Balsamo: Das ist für mich die Fähigkeit, sich vorzustellen, wie wir eine Technologie in Bereichen einsetzen können, für die sie nicht vorgesehen war. Technologische Vorstellungskraft ist überall präsent, etwa wenn Videokameras zur Verbreitung von Youtube-Videos verwendet werden oder Leute Games modifizieren. Viele der Technologien, die heute produziert werden, sind ziemlich banal und von dem abgeleitet, was es schon gibt. Mir geht es darum, wie wir die technologische Vorstellungskraft schulen, provozieren und kultivieren können, sodass neue Technologien über die bloße Wiederholung hinausgehen.

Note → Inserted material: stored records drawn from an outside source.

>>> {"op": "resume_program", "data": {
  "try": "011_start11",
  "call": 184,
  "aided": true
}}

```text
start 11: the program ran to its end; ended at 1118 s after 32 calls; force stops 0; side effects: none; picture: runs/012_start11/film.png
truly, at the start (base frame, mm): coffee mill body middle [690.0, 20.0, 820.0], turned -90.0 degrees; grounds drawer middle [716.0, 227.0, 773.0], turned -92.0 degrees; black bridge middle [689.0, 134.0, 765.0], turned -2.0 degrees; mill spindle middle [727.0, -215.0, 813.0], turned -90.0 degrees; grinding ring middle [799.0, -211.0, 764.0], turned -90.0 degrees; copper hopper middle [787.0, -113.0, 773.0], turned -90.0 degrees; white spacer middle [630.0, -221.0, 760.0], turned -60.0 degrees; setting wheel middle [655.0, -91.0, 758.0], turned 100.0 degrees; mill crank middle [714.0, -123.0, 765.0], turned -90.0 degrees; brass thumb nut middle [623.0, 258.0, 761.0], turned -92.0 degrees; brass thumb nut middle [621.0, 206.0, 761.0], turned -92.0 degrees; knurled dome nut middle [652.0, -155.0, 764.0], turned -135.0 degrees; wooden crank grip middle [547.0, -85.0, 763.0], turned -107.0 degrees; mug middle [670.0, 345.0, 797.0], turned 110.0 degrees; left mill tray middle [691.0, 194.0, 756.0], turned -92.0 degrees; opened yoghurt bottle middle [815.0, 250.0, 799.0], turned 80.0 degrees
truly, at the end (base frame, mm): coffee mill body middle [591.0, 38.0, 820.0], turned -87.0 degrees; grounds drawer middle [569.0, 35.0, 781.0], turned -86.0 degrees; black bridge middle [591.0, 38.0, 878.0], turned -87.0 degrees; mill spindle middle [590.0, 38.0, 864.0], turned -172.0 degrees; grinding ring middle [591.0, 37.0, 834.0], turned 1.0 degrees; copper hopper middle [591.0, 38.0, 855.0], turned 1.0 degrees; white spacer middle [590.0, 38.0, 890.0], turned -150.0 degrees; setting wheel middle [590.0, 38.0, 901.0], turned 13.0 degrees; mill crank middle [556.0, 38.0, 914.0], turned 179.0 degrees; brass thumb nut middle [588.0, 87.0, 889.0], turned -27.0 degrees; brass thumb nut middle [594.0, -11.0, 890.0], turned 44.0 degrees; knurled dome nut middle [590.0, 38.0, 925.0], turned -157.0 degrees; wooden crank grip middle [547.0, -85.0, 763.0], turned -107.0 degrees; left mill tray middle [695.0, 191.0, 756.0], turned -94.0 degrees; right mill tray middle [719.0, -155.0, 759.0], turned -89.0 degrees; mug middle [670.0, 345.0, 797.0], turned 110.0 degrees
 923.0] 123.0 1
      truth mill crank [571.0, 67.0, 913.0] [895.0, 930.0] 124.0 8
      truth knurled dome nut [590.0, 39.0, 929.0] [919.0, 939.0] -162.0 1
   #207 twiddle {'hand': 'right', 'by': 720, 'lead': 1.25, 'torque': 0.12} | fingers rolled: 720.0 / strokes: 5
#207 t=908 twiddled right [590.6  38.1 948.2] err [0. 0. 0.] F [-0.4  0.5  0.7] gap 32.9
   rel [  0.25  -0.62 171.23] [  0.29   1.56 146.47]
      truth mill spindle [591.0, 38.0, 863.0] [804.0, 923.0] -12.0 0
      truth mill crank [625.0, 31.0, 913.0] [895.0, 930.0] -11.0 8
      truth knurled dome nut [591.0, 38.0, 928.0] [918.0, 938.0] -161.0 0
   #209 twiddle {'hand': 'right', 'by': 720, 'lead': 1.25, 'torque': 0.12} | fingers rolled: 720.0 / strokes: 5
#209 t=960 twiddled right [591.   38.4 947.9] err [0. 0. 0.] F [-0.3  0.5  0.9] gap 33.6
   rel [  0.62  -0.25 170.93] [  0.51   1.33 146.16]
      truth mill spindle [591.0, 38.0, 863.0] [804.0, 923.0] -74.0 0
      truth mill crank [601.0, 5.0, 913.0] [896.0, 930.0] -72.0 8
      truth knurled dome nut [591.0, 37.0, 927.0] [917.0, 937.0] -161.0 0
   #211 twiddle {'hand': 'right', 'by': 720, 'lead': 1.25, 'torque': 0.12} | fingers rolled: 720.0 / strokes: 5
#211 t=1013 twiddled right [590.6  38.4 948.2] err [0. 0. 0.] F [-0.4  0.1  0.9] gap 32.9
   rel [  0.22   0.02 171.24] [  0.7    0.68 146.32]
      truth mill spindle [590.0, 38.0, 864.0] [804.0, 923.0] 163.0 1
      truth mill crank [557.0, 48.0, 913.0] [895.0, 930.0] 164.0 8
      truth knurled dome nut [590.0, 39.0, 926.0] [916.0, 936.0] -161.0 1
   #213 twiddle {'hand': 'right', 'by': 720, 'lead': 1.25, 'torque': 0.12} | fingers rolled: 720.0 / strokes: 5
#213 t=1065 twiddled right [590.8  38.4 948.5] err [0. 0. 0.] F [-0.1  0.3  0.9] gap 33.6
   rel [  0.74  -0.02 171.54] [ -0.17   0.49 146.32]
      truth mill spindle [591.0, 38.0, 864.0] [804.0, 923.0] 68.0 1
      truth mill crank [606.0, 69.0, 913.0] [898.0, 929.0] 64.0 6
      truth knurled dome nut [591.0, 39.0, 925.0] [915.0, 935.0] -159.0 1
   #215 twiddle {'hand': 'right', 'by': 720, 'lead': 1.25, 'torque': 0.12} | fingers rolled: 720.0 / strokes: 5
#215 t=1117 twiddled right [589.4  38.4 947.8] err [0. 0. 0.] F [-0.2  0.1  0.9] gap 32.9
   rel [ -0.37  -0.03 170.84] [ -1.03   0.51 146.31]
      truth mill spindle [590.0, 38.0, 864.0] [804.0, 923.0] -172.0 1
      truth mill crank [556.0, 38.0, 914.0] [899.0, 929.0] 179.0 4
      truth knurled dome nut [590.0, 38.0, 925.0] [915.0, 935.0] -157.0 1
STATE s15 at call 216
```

Standard: Ist das eine Frage des Bildungssystems?

Balsamo: Mit der Verfügbarkeit kreativer Produktionsmittel am Computerdesktop kann man neue Applications entwickeln. Die Schulung der technologischen Vorstellungskraft sollte quer durch alle Lehrpläne gehen, egal ob man Geschichte, Informatik oder Kunst studiert. Das muss kultiviert werden.

Standard: Sie fordern mehr ethisches Verantwortungsbewusstsein bei der Entwicklung von Technologien. Warum?

Balsamo: Als ich begann, selbst in der Entwicklung von Medientechnologien zu arbeiten, war ich überrascht, wie viele sehr schnell getroffene Entscheidungen das Design beeinflussen. Vorher nahm ich an, dass die Technologieentwicklung ein rationaler Prozess ist, bei dem man einfach die beste Lösung für ein Problem sucht. Als Entwickler steht man aber oft vor der Wahl zwischen verschiedenen Möglichkeiten, wie das Problem interpretiert, definiert und gelöst werden kann. Jede Wahl basiert schließlich auf Annahmen, die wiederum auf Werten basieren. Hier kommt die Ethik ins Spiel. Ingenieure und Techniker sollten lernen, die Werte zu hinterfragen, die ihren Entwicklungen zugrunde liegen.

Standard: Aber Sie sagen doch selbst, dass jede Technologie die jeweilige Kultur reproduziert?

Balsamo: Alle Technologien sind eingebettet in ein bestimmtes kulturelles Verständnis. So wurden viele alltägliche Technologien wie mein Laptop und mein Smartphone explizit dafür entwickelt, die Informationsverarbeitung zu beschleunigen. Das ist ein kultureller Wert, der fest in den westlichen Staaten verankert ist, die auf einem starken ökonomischen System fußen. Diese Technologien können aber immer auch auf andere Arten genutzt werden. Der größ-te Durchbruch des PCs begann, als wir aufhörten, Computer als Rechenmaschinen zu sehen, sondern uns Gedanken machten, wie er zum Kommunikationsmittel werden könnte. Technologien reproduzieren Bestehendes, bringen aber im Gebrauch Neues hervor. Die Frage ist, wie kreativ wir bei diesen Veränderungen sind.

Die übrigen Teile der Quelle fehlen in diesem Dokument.